La société dans laquelle nous vivons est celle de l'Europe : un groupement d'Etats-nation, chacun avec sa propre
histoire, mais qui se rassemblent pour le plus grand bien lorsqu'ils agissent de concert. L'objectif final de
l'Ensemble est de montrer que les forces qui unissent ces pays sont beaucoup plus grandes que celles qui les
divisent. Au 17e siècle, cette impulsion fédératrice provient de l'Italie, la source de toute la création musicale
du Baroque. Dans des mesures différentes, elle influence la musique de tous ses voisins – même (ou peut-être surtout)
les plus lointains. Ainsi, au tournant des 16e et 17e siècles, le roi polonais fit venir en vingt ans plus de cent
musiciens italiens à sa cour. Pendant ces deux siècles, l'Angleterre fut envahie de violistes, violonistes et
chanteurs italiens. Au début du 18e siècle, le roi portugais João V créa sa Chapelle royale à l'image du Vatican ;
il envoya ses jeunes compositeurs (dont Esteves) à Rome pour y poursuivre leurs études, il fit venir des maîtres
italiens tels Domenico Scarlatti, et interdit même la forme ibérique la plus typique, le villancico, dans les
cérémonies de la cour. A noter également que les plus grands compositeurs français du 17e siècle, Lully et
Charpentier, furent italiens, que ce soit par naissance ou par adoption.

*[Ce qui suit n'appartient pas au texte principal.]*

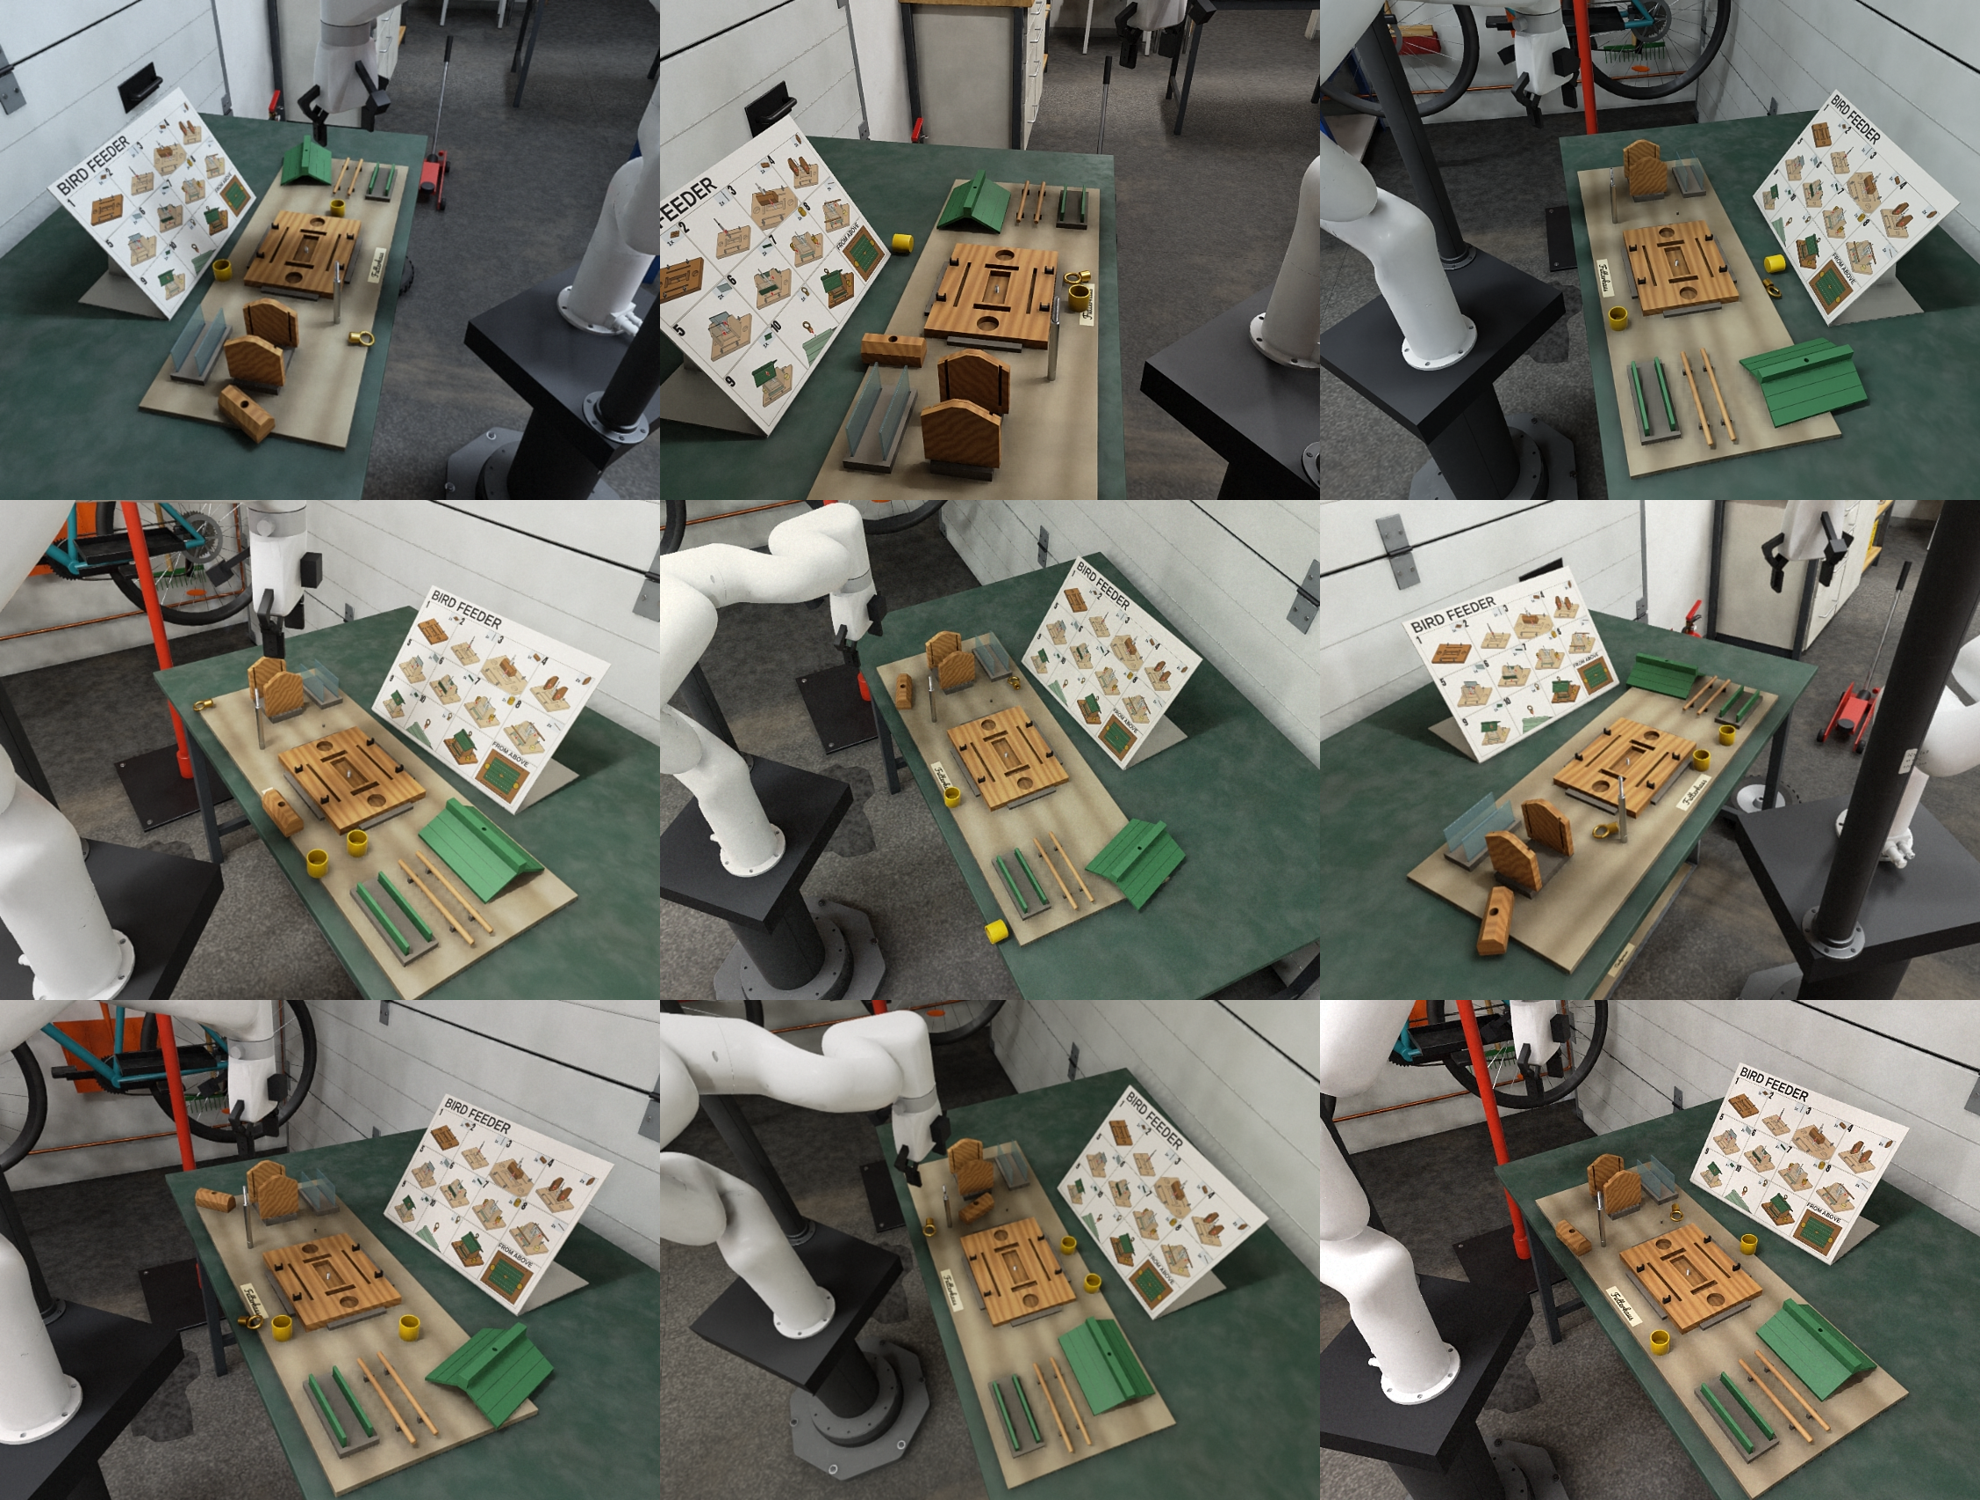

La raison d'être de l'Ensemble européen William Byrd est d'explorer ce répertoire, en mettant en relief les différences,
en soulignant les similarités : les programmes comprennent donc des musiques venant de toute l'Europe. On retrouve parmi
les programmes récents des œuvres de la période du roi du Portugal le plus italien, ainsi que de la collection de Gustav
Düben, maître de chapelle de la Cour de Suède (et organiste de l'Eglise allemande de Stockholm). Dans sa volonté de tout
comprendre et de tout posséder, Düben fit venir des partitions non seulement des pays baltes voisins et d'Allemagne, mais
également d'Italie (de nombreux unica de Carissimi), de France et d'Angleterre.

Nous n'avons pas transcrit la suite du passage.